Pedestrian safety spend not justified

How much should motorists be prepared to pay to reduce pedestrian injuries and deaths in car accidents?

The answer is $91.

Spending any more cannot be justified, according to a Monash University Accident Research Centre study on the impact of new car models on pedestrian injuries.

The research, sponsored by government authorities and motoring groups, including the Road Safety Council of WA and the RAC, involved an analysis of more than 63,000 injured pedestrians in Australia.

It calculated that recent safety advances had saved 340 pedestrians from death or serious injury since 2003 and, at the same rate, would save another 170 pedestrians by 2020.

This represented a social cost saving of $369 million.

But the study found that new technologies designed specifically to save the lives of pedestrians, including windscreen airbags and pop-up bonnets, were unjustifiably expensive.

And "technology that prevented only 10 per cent of pedestrian injury - more realistic of typical technology effectiveness - would only justify an additional $91 per vehicle".

Reported in The Age newspaper, study co-author Stuart Newstead said the cost of new technologies could not be justified in most cars.

"The issue here is about smart investment," Professor Newstead said.

He said car manufacturers Mercedes and Volvo were beginning to invest in new pedestrian safety features, but they had not been fully tested.
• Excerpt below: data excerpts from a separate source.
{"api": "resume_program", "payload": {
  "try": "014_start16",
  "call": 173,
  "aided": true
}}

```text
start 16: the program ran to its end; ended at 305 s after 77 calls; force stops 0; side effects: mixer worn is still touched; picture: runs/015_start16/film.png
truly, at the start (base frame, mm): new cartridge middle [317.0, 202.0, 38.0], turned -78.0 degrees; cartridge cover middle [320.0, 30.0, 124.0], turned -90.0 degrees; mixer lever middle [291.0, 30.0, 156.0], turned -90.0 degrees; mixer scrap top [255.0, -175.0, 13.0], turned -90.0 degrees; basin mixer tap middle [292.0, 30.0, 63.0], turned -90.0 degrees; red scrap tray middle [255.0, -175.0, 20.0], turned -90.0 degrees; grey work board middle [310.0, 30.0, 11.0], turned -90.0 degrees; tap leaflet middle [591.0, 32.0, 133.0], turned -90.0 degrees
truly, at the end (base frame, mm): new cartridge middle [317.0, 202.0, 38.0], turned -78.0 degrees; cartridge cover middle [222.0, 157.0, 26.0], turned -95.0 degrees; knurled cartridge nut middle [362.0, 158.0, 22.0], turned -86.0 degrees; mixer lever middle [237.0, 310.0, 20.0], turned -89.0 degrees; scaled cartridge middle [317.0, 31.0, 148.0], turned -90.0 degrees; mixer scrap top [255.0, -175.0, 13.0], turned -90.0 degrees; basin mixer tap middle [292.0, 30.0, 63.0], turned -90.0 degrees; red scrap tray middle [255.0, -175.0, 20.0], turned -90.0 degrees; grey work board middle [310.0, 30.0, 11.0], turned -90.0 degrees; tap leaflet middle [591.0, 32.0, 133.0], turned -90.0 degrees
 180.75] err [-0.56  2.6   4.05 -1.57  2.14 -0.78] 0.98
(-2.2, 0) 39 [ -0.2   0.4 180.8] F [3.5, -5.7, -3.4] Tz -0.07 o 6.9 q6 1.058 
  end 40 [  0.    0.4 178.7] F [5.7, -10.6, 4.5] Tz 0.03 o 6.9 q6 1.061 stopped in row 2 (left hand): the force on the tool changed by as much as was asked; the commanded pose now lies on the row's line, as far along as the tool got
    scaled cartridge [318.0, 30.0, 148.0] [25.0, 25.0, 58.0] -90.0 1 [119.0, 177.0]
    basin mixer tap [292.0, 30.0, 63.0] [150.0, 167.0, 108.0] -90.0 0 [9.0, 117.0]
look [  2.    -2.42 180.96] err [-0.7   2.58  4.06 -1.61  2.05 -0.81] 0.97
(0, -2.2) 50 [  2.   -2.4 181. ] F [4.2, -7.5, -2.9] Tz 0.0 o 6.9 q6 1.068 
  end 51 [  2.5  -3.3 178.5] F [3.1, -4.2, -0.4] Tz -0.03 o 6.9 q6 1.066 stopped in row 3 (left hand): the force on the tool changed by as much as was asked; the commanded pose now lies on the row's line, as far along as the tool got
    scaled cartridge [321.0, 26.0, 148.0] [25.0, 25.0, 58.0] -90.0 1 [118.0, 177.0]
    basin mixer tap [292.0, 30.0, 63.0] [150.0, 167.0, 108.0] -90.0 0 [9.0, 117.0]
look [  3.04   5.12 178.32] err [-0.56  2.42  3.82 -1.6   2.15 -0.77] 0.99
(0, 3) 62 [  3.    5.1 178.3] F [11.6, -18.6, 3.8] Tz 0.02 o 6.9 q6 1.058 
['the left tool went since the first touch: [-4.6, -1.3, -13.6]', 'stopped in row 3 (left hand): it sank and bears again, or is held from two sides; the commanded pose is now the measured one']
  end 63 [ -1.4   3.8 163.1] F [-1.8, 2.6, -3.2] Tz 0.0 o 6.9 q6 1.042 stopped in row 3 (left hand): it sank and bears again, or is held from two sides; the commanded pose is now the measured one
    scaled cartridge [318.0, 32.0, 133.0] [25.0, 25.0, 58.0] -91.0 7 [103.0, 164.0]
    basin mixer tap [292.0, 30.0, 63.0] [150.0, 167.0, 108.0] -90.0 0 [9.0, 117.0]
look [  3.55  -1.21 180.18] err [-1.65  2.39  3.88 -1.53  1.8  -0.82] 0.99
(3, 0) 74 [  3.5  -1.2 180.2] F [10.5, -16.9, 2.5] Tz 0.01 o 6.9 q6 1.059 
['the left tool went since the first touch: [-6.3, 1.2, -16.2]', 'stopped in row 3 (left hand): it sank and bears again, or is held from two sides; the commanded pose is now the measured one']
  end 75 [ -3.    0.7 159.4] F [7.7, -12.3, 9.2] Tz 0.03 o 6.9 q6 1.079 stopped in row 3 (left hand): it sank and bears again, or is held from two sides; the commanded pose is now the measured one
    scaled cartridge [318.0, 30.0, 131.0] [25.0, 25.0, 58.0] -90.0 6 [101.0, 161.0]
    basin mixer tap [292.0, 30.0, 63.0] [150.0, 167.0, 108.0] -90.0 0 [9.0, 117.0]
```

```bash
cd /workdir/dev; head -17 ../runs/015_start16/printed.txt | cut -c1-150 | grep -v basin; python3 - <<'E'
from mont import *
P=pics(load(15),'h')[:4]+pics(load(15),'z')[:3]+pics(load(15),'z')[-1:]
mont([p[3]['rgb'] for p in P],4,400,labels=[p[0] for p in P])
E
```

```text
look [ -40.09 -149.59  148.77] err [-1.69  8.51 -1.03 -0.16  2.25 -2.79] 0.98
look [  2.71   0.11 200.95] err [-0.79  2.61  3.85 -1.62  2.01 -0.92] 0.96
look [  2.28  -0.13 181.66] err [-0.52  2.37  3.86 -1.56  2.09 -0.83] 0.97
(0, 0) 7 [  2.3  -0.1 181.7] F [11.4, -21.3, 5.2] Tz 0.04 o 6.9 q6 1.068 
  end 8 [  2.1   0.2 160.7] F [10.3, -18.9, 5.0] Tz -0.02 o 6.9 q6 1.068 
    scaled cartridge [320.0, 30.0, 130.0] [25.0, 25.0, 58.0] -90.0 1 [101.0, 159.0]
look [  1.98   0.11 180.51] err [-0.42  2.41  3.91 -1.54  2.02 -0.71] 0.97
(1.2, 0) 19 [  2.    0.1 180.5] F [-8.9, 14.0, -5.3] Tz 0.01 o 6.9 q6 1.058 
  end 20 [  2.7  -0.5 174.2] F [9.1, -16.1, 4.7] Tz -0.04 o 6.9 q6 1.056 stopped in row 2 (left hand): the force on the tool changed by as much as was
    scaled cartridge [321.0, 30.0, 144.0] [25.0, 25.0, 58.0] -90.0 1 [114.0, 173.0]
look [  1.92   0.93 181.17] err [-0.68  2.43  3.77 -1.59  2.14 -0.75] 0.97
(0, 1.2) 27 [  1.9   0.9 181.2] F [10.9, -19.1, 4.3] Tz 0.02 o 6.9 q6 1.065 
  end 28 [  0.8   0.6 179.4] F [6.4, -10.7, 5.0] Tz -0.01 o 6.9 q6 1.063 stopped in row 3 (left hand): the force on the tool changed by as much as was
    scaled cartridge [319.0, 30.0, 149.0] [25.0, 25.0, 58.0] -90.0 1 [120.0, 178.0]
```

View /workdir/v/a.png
These included pedestrian airbags that were designed to protect the head from smashing into the windscreen, a common cause of death or injury.

RAC general manager, corporate affairs, Will Golsby said it was of concern that almost half WA's metropolitan fatalities last year were either pedestrians or motorcyclists.

"The uptake of safer vehicles and key safety features is improving but more can be done to ensure crash protection and other safety features are a part of every new car design," he said.